Comment by thro1
6 months ago
Yes. That's the right solution for the even playground regarding the situation:
Gecko currently has much deeper integration of the XSLT engine with the browser internals: The XSLT engine operates on the browser DOM implementation. WebKit and Chromium integrate with libxslt in a way that's inherently bad for performance ( https://github.com/whatwg/html/issues/11578#issuecomment-321... )
Just Firefox XSLT is faster, better, cheaper than Google's (and JS), same, old Firefox extensions were to powerful Google could compete with Firefox (or block adblocks).
JS is very needed for ads, tracking and other strings attaching - and XSLT is not for that - but would make JS mostly obsolete in many cases.. (only "cross-browser functionality for XSLT is incomplete with certain features like <xsl:text disable-output-escaping="yes"> having open issues" ).
Google pay Mozilla to criple Firefox. It's money from ads, to not let the web be free. Right now, how much $ and CPU power a JS engine could cost, for that, is irrelevant - except for the final user !
Chrome clearly outcompeted Firefox despite Firefox’ faster XSLT implematation, so perhaps the performance of a feature which is almost never used is not that significant either way?
Chrome is outcompeting (or cripling) Firefox - in taking control from the user, payed by the user - right now, with your comment all backward (and catch 22, cross-browser functionality bugs never to be fixed).

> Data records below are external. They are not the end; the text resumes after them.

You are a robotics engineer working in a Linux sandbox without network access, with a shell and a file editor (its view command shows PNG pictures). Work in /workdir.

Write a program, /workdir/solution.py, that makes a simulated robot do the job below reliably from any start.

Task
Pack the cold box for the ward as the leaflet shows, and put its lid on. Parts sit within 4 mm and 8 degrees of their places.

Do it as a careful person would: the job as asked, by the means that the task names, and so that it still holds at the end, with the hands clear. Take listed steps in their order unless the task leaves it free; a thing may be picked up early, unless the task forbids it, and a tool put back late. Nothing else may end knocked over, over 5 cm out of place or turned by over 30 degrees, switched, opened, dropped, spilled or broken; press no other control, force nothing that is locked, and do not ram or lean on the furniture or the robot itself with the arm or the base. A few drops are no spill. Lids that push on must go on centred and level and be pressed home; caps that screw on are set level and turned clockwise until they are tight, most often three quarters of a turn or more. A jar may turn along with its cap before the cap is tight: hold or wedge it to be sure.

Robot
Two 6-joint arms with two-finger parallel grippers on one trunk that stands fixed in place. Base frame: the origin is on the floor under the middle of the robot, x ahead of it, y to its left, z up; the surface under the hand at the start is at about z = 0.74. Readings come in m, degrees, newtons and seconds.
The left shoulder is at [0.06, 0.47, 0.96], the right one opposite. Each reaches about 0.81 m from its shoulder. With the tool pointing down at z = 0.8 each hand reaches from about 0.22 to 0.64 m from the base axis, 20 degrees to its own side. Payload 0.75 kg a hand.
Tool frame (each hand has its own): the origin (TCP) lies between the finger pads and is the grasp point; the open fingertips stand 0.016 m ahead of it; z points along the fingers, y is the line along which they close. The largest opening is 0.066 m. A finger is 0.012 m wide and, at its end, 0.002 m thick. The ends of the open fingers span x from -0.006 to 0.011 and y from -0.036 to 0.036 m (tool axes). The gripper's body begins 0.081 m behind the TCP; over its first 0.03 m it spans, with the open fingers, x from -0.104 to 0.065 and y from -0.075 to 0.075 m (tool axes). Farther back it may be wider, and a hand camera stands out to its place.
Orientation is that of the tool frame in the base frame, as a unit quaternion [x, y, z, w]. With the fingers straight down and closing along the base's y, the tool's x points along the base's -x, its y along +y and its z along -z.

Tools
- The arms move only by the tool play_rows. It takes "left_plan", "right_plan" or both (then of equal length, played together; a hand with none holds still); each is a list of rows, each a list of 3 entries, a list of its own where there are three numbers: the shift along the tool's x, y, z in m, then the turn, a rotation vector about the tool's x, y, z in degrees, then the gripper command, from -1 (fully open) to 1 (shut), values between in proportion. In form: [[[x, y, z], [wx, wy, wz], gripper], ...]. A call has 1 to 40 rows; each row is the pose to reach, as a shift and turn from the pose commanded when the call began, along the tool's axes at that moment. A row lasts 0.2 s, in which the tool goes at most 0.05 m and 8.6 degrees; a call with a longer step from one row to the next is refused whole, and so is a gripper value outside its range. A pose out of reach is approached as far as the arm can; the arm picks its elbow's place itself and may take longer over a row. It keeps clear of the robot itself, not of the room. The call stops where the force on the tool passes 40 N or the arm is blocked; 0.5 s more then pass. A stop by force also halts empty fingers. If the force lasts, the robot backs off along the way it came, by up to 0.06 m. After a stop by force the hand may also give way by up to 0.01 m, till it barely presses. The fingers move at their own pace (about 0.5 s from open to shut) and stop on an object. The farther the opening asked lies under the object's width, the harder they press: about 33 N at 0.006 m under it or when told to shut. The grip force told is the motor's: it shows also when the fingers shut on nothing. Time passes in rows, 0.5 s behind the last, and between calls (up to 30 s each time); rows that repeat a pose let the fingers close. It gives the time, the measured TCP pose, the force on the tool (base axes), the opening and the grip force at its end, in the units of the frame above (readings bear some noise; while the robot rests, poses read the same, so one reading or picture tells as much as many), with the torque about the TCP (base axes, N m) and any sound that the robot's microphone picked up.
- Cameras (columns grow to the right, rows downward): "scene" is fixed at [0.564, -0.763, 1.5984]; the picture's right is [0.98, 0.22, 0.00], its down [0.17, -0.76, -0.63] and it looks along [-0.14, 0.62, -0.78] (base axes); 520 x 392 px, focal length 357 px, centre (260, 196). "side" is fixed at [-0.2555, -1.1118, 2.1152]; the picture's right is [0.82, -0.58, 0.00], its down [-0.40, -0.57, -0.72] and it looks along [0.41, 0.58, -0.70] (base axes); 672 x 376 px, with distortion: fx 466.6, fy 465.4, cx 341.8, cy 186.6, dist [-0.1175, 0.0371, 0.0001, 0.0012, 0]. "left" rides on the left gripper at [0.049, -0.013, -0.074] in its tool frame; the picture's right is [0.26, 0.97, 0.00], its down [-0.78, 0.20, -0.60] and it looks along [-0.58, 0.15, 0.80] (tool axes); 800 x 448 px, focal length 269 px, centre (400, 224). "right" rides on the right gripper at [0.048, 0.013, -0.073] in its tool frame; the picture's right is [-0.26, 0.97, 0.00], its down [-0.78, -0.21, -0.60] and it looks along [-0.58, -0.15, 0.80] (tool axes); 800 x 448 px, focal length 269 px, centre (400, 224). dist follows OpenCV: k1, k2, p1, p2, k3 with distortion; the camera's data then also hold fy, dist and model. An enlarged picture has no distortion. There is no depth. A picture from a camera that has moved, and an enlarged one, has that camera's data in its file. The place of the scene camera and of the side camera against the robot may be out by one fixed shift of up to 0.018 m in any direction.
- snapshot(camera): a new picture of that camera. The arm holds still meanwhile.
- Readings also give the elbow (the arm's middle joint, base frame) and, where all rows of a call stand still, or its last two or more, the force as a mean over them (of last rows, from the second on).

All downvoted ? If not performance of [ONE] feature like JS engine, what would make Chrome better ? (crippling others). JS is used so much only because all other options are kept broken (since Microsoft JS XMLHttpRequest - for applications not documents, being the lowest common denominator - against few bugs that needed to be fixed, not much changed) - otherwise there will be no need of JS for documents processing and less energy wasted - and the bill is payed not by corporations but by users, with extra tracking taxes.